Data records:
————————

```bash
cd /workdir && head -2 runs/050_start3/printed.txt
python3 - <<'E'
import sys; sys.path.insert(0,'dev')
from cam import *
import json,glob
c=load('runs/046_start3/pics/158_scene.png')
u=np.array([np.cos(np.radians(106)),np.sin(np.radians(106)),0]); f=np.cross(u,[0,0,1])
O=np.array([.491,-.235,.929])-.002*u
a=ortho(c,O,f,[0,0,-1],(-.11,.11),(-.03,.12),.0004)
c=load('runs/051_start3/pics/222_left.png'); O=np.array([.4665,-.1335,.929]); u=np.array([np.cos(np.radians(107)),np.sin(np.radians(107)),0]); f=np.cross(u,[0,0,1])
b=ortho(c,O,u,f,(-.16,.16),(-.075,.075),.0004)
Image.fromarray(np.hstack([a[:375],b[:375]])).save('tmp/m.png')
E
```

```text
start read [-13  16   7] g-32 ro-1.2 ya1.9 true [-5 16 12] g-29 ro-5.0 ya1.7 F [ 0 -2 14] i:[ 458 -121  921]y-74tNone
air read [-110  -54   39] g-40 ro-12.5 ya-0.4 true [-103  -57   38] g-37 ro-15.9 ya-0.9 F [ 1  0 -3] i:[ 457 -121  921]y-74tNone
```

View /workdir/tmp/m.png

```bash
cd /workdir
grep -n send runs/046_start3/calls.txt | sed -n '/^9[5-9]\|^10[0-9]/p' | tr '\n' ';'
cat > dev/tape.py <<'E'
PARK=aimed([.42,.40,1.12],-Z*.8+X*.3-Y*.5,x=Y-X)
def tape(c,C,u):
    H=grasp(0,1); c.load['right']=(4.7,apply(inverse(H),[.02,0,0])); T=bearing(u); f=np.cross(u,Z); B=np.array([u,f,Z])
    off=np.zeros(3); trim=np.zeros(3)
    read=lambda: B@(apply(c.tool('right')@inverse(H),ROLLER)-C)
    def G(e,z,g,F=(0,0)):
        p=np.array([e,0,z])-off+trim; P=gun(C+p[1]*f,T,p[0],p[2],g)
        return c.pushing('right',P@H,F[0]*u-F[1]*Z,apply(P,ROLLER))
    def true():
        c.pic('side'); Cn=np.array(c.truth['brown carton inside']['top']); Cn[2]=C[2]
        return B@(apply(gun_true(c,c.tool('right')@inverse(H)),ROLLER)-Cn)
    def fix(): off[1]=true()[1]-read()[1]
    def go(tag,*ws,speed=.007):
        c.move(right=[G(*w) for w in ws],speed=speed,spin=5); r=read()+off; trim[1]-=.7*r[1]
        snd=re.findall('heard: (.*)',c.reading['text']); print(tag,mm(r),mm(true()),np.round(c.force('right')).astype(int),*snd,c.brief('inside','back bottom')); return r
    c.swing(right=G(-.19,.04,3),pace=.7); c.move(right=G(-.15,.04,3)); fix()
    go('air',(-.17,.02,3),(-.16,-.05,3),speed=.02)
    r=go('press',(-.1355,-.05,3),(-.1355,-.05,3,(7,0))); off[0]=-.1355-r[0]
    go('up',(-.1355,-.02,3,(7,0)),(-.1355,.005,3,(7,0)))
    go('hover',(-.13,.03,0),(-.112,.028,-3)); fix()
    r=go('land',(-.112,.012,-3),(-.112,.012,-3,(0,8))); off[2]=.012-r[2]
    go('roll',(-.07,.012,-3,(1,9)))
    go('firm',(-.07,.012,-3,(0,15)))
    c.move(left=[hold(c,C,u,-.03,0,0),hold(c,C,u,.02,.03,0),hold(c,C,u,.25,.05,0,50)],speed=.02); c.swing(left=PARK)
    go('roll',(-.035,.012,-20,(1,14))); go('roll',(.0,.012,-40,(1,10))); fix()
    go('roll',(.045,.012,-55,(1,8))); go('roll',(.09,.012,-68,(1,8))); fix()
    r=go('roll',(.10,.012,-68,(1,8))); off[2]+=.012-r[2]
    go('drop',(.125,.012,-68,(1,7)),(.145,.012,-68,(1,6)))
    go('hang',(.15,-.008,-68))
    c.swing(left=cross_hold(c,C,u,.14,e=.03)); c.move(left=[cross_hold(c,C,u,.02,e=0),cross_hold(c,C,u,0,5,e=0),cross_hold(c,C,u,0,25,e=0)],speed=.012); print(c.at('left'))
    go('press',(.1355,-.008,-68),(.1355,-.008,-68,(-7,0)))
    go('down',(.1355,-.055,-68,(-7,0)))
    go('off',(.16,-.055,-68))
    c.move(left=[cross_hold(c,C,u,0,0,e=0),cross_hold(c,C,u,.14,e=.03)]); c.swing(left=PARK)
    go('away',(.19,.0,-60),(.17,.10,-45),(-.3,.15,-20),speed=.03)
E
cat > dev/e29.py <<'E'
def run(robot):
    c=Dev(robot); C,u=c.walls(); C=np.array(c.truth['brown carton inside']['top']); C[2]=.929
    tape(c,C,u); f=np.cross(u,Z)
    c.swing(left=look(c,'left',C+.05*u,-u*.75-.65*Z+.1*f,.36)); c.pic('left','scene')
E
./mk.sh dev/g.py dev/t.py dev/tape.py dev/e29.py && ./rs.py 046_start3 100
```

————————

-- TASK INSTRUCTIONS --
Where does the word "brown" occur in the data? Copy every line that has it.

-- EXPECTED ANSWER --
        c.pic('side'); Cn=np.array(c.truth['brown carton inside']['top']); Cn[2]=C[2]
    c=Dev(robot); C,u=c.walls(); C=np.array(c.truth['brown carton inside']['top']); C[2]=.929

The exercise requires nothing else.